This is a mistake in implementation. Not only a couple of other tools that I tried agree that your template doesn't match your input, but I tried this:
#include <string> #include <regex> #include <iostream> int main() { std::string pattern("([az]*)([az])(e)(i)([az]*)"); std::regex r(pattern); std::smatch results; std::string test_str = "cei"; if (std::regex_search(test_str, results, r)) { std::cout << results.str() << std::endl; for (size_t i = 0; i < results.size(); ++i) { std::ssub_match sub_match = results[i]; std::string sub_match_str = sub_match.str(); std::cout << i << ": " << sub_match_str << '\n'; } } }
It basically looks like what you had, but I replaced [:alpha:] with [az] for simplicity, and also temporarily replaced [^c] with [az] because it makes it work correctly. Here is what it prints (GCC 4.9.0 on Linux x86-64):
cei 0: cei 1: 2: c 3: e 4: i 5:
If I replaced [az] where you had [^c] , and instead just put f , he correctly said that the pattern did not match. But if I use [^c] , how are you:
std::string pattern("([az]*)([^c])(e)(i)([az]*)");
Then I get this output:
cei 0: cei 1: cei terminate called after throwing an instance of 'std::length_error' what(): basic_string::_S_create Aborted (core dumped)

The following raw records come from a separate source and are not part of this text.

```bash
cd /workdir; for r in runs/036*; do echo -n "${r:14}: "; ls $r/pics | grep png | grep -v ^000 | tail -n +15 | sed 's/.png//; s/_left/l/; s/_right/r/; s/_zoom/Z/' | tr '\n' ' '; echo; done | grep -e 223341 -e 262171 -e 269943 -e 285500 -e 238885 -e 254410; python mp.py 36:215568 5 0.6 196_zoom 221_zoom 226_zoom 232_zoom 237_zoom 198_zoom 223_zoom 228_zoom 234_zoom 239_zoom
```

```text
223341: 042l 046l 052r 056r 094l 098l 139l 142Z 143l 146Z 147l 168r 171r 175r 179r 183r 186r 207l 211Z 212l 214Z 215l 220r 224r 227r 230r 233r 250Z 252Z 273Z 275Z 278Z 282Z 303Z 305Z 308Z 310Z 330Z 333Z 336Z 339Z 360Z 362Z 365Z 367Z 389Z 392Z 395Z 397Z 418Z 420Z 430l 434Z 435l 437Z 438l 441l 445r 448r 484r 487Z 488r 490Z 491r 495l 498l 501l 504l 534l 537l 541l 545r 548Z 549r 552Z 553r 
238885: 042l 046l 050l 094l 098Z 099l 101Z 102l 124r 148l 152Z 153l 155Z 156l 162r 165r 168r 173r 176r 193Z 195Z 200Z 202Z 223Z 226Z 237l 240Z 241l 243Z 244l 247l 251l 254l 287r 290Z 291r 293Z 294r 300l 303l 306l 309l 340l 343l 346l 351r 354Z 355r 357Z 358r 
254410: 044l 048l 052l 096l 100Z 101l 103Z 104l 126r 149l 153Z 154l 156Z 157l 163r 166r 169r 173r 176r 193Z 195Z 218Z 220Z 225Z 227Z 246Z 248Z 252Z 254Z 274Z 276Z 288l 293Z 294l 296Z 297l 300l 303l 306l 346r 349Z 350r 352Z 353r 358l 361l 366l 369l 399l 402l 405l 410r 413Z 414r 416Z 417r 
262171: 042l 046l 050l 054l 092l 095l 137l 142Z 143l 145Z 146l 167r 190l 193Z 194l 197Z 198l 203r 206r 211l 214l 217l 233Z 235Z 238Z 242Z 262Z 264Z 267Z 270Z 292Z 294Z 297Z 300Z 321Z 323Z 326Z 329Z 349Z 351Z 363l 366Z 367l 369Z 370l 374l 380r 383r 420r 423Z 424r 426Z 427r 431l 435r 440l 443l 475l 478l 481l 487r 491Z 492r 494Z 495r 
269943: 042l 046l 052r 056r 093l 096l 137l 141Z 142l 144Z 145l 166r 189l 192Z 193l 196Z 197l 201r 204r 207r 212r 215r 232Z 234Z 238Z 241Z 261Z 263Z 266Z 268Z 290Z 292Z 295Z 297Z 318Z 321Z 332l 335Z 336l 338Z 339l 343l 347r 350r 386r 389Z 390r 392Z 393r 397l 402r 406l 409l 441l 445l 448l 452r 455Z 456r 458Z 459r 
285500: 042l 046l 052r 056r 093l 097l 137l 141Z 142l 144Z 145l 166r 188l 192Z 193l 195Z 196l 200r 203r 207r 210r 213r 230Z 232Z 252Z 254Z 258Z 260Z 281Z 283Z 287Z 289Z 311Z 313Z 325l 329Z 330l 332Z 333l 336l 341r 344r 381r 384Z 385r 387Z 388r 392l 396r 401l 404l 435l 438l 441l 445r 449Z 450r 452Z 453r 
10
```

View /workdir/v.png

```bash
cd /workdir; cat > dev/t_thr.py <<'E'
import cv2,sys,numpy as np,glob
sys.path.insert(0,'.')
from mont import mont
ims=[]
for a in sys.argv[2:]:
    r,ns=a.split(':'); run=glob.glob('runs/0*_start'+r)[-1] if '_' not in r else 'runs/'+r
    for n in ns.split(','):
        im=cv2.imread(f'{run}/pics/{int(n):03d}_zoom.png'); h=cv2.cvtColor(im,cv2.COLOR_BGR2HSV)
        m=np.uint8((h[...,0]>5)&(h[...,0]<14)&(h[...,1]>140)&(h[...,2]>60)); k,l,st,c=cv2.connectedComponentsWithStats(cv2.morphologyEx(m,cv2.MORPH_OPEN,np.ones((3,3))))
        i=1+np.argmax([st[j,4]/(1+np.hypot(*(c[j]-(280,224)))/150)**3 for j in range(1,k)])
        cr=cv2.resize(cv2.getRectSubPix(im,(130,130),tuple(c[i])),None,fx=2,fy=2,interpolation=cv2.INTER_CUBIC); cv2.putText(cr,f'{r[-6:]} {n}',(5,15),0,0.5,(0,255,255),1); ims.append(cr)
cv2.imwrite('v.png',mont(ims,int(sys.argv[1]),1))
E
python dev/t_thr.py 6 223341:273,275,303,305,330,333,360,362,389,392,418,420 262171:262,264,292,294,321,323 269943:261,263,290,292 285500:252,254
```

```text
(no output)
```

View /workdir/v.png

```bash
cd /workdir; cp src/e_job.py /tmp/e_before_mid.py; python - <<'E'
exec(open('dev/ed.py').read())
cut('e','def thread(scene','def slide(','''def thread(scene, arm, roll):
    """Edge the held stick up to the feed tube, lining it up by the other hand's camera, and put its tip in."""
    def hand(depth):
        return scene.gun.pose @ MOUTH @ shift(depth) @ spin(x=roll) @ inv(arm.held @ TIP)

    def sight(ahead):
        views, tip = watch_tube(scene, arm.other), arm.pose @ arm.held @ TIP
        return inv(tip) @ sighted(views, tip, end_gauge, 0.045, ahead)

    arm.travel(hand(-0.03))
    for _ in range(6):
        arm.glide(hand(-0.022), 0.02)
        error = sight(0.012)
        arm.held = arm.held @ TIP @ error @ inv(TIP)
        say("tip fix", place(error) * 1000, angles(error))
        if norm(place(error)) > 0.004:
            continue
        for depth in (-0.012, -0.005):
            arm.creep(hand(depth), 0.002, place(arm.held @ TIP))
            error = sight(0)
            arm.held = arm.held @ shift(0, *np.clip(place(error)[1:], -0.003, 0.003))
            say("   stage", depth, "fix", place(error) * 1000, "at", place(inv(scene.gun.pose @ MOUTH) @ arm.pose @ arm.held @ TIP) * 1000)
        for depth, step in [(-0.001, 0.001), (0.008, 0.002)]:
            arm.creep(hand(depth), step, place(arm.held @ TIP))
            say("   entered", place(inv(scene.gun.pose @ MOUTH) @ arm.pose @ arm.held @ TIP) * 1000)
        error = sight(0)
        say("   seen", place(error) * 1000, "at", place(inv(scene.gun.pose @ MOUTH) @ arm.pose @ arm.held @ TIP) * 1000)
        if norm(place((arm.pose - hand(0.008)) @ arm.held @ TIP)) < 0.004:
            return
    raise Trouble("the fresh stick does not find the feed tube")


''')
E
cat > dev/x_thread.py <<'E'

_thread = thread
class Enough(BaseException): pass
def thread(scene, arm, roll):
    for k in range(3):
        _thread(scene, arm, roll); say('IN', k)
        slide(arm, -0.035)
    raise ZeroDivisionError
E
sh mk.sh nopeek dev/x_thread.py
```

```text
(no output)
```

Thus, he claims to be successful, and the result [0] is the "cei" that is expected. Then the results [1] are also βceiβ, which, I think, may be in order. But then the results [2] fail because it tries to build a std::string length 18446744073709551614 with begin = nullptr. And this giant number is exactly 2^64 - 2 , aka std::string::npos - 1 (on my system).
So, I think that somewhere there is a βone by oneβ error, and the influence can be much more than just a false match of regular expressions - it may crash at runtime.